So I'm 25, my girlfriend is 21. We have been together a little over a year and I am one lucky guy. She's beautiful, blonde and was when we met a 20 year old virgin. So I hit the jackpot! Her mum is a ballache but she raised a respectful girl and I benefit from that so thanks to her for all

those parties she was never allowed to attend!

 

I'm only writing today because it's our sex life that is a little lacking in truth. Firstly, this girl has NEVER HAD AN ORGASM, we have had bad sex and good sex, any previous partner I have had this hasn't been a concern but with her it is tough. I want her to experience it but try not to apply too much pressure to it. However she has never masterbated before, never had a previously relationship and therefore she doesn't really know how to please herself. I've gone down on her several time, im over the moon to go down on a girl who's untouched and she's brilliant, I'm truly proud of her and willing to work at stuff but my concern is that sexually we are on different levels.

 

She doesn't touch me, she doesn't grab my little man, never had a hand job or blow job, I do stuff to her but it's not really reciprocated, so the problem is that when I am forward with her it's either accept or reject, but she doesn't instigate.

 

 

Anyway.... I recently told her that I was suppressing my own feelings, that I love her and I'm proud of her but in truth, I want to be touched as I would for her. At first she was angry but she understood the next day and we spoke and she said she would try and work on things and understand where I am coming from, however not much has changed thus far.... that said it's been a week and it is

My birthday Sunday.... so I won't jump the gun. I just would love for her to want to touch me or want to masterbate herself with or without me. I've suggested vibrators to help her climax but haven't actually brought one to the bedroom, perhaps I should try.

 

I was wondering I guess what advice could you all give me to try and encourage my girlfriend to do some of the above, firstly self madterbation would help her know what makes her tick, thus allowing me to do likewise. Secondly, is it wrong for me to think that this is not ever going to be a long term relationship if she is unwilling to do for me things I do for her? I feel so shallow to say it but I know really that it is mature to accept my wants for a relationship. She says she is nervous of judgement in regards to BJs. On occasion she's said she's been turned on by the idea but that has never transpired into her touching it. Am I mad to think

That I've been overly

Patient? I mean I am

Respectful

But the fact my girl

Hasn't touched it in a year... I play with her then we have sex... time after time and it doesn't seem fair really. I often tell her how stunning she is man she is a 10/10 I've plucked a low on confidence absolute gem and I always try to fill her with confidence and shower her with gifts.

 

Does anyone have any kind of video for women that would encourage things such as masterbation, something that may make her realise it is normal to masterbate and healthy even....

 

I'm kind of just rambling here I haven't articulated my self the best.
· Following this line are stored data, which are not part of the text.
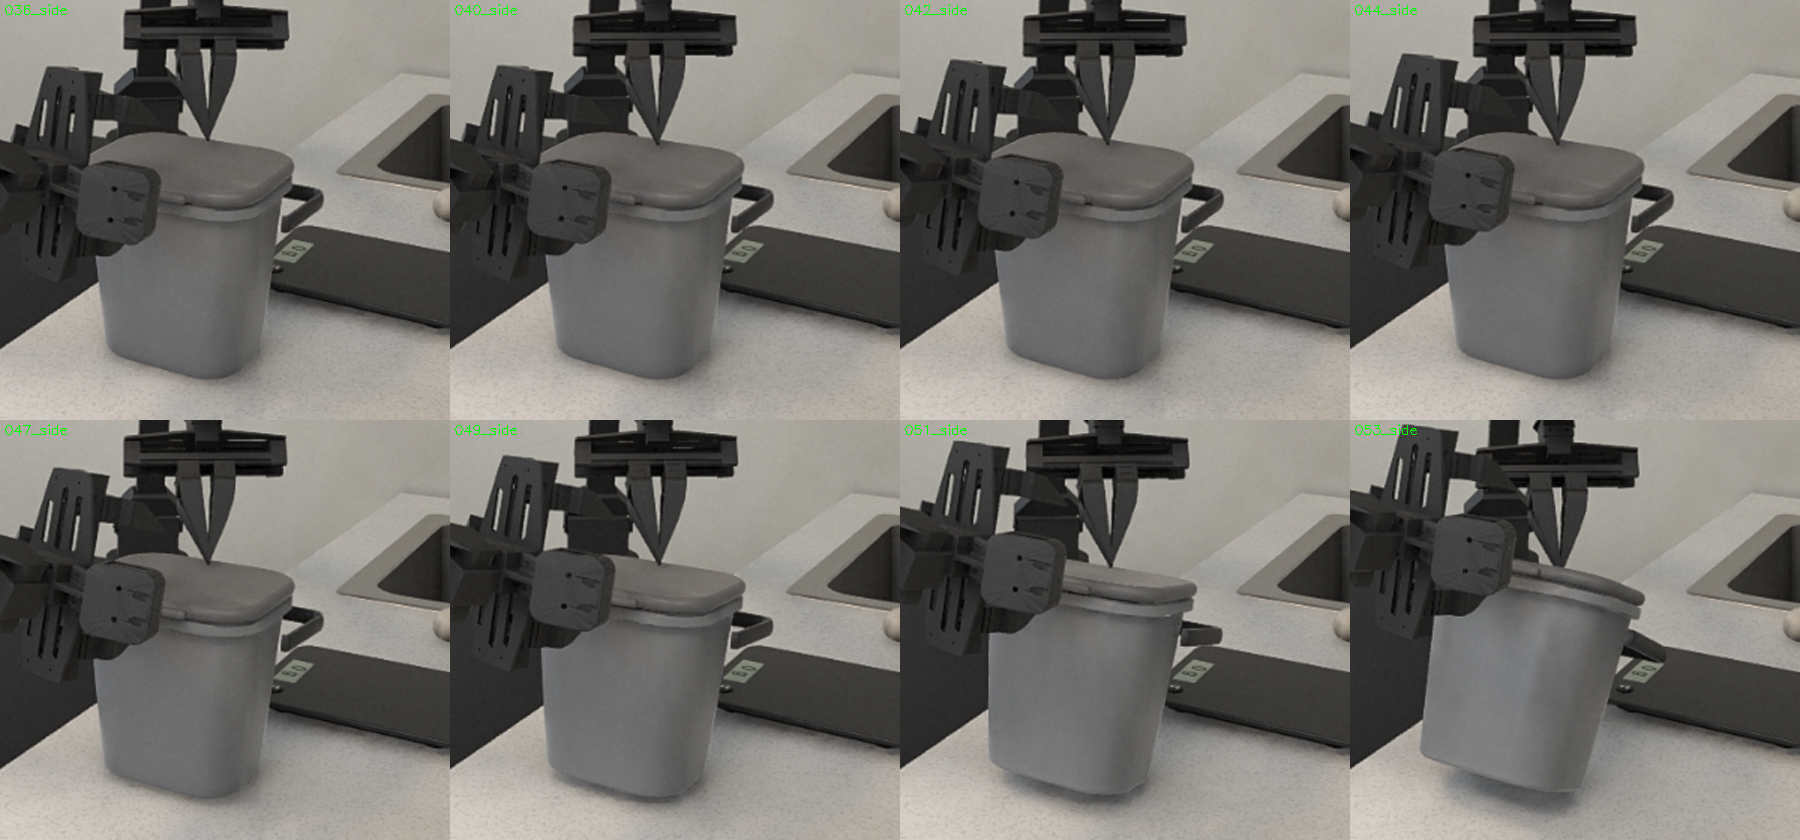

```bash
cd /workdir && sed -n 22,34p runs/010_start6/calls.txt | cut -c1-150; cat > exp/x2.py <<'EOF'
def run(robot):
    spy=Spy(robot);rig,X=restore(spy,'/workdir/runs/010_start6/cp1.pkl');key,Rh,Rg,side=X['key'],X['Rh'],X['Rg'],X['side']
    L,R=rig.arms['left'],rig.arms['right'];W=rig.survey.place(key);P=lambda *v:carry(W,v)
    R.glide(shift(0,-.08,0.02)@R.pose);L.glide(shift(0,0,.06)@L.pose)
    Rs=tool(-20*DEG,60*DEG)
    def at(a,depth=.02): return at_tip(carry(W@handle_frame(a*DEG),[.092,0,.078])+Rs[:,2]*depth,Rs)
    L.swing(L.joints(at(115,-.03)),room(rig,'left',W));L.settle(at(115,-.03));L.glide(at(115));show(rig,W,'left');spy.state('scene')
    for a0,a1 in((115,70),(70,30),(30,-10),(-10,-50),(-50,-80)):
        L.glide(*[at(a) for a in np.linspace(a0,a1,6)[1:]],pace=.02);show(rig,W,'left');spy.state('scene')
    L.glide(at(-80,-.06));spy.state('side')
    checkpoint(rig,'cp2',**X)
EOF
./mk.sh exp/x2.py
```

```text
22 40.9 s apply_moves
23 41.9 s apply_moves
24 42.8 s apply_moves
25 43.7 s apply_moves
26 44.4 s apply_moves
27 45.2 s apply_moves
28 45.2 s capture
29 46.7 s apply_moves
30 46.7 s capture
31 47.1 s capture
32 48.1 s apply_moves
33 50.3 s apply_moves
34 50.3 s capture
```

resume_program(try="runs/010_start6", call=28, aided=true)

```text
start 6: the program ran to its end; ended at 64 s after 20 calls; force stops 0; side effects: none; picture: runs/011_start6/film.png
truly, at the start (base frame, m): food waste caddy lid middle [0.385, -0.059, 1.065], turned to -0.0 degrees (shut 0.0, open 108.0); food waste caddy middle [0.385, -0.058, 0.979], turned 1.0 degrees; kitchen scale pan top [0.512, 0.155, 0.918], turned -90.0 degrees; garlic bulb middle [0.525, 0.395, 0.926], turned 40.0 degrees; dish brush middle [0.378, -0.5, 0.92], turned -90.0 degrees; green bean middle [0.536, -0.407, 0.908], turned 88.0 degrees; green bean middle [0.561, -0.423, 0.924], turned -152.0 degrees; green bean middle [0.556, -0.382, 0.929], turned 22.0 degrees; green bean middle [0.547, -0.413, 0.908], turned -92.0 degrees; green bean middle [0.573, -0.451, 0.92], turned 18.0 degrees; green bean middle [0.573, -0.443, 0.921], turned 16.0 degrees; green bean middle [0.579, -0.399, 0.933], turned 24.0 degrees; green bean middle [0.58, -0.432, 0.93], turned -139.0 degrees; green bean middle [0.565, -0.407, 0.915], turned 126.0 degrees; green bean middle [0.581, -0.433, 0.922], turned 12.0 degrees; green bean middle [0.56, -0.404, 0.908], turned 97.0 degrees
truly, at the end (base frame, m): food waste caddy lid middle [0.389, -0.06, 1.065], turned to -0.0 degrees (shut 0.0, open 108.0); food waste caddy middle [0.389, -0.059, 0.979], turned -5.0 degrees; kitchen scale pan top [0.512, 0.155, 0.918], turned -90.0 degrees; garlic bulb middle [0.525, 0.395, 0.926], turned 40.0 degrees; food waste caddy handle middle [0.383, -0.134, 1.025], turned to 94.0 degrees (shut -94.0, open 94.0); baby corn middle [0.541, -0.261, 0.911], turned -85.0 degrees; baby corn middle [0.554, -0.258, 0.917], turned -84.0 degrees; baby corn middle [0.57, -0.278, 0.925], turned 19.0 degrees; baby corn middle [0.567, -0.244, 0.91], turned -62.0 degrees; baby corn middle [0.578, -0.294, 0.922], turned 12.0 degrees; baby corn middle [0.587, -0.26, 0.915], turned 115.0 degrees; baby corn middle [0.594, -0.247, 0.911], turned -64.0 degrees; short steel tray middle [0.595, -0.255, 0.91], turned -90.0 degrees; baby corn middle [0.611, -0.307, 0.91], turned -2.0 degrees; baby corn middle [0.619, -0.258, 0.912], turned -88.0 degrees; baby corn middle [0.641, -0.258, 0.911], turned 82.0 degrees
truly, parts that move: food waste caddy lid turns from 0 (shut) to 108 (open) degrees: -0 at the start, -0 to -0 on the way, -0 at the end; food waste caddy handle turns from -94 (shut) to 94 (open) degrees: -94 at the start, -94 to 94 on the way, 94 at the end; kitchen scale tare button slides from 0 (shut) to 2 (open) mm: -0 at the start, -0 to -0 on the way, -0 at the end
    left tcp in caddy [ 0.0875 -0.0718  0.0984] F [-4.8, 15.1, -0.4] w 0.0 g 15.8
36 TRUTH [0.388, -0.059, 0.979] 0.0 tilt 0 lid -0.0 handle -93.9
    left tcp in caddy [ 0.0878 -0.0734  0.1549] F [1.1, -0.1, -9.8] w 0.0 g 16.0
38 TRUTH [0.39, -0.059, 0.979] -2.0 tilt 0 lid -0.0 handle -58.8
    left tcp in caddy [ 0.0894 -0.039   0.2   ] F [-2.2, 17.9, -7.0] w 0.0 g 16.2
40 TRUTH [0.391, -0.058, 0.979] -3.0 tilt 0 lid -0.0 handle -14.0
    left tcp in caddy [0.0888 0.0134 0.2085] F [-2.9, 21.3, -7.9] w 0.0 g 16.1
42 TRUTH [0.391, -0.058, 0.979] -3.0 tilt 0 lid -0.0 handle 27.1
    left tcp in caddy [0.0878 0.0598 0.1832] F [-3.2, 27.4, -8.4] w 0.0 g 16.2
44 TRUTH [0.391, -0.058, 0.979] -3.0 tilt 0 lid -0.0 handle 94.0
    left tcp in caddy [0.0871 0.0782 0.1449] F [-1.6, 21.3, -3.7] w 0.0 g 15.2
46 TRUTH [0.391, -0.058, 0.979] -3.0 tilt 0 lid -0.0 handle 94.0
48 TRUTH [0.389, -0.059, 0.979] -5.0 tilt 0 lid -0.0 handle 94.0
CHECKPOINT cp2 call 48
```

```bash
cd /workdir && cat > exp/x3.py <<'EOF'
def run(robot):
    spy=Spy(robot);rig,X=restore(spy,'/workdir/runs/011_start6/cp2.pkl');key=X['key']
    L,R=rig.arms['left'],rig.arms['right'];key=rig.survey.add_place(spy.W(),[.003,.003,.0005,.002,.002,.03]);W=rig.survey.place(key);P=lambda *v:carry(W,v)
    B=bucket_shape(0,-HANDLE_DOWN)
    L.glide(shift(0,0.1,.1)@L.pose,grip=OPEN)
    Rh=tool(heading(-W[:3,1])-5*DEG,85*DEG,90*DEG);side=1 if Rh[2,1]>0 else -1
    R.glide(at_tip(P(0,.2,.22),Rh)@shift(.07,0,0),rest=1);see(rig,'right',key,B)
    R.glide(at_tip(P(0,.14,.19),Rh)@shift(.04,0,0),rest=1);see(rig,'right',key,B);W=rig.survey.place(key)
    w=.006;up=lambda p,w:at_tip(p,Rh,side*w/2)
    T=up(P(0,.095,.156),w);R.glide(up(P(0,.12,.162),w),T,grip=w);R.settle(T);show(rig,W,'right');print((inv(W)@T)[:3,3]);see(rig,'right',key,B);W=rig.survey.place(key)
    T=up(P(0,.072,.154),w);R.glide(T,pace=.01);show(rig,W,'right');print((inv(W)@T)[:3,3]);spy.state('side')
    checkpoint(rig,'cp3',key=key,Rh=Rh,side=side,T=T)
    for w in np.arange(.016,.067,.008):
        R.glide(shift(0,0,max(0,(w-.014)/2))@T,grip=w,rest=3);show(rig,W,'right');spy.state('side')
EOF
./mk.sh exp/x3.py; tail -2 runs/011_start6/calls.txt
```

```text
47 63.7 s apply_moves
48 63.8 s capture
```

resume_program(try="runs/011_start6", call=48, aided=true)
I fully understand if answers are basically accept her for her or move on. I was hoping maybe there may be some way to encourage her. I appreciate all women are different but if there was a way to get her to experiment with her body it'd certainly help our relationship.

 

I should add, I was previously cheated on in a 2/3 year relationship and I gotta say, one thing I truly love about this girl is how much I respect her. She is loyal, she talks about my nan and gramp being married 50 years she says she wants that, she doesn't go to town but is still fun, has her own money and car and stuff the girl is clearly a good girl. I guess with loyalty as a trait I admire, she can be forgiven for any sexual failings but I just worry if I will resent her over time for her not being willing to adapt or do for me what I do for her.

 

Thanks for your time, please try to be constructive honestly I'm not a

Pig I've been good and always honest with her just looking for helpful advice and I'll try to respond positively. Didn't know what to name it, went with virgin comment with theory that word attracts more

Views and therefore responses. It is true tho, I've found a 21 year old

Who's only ever kissed a guy. I love that.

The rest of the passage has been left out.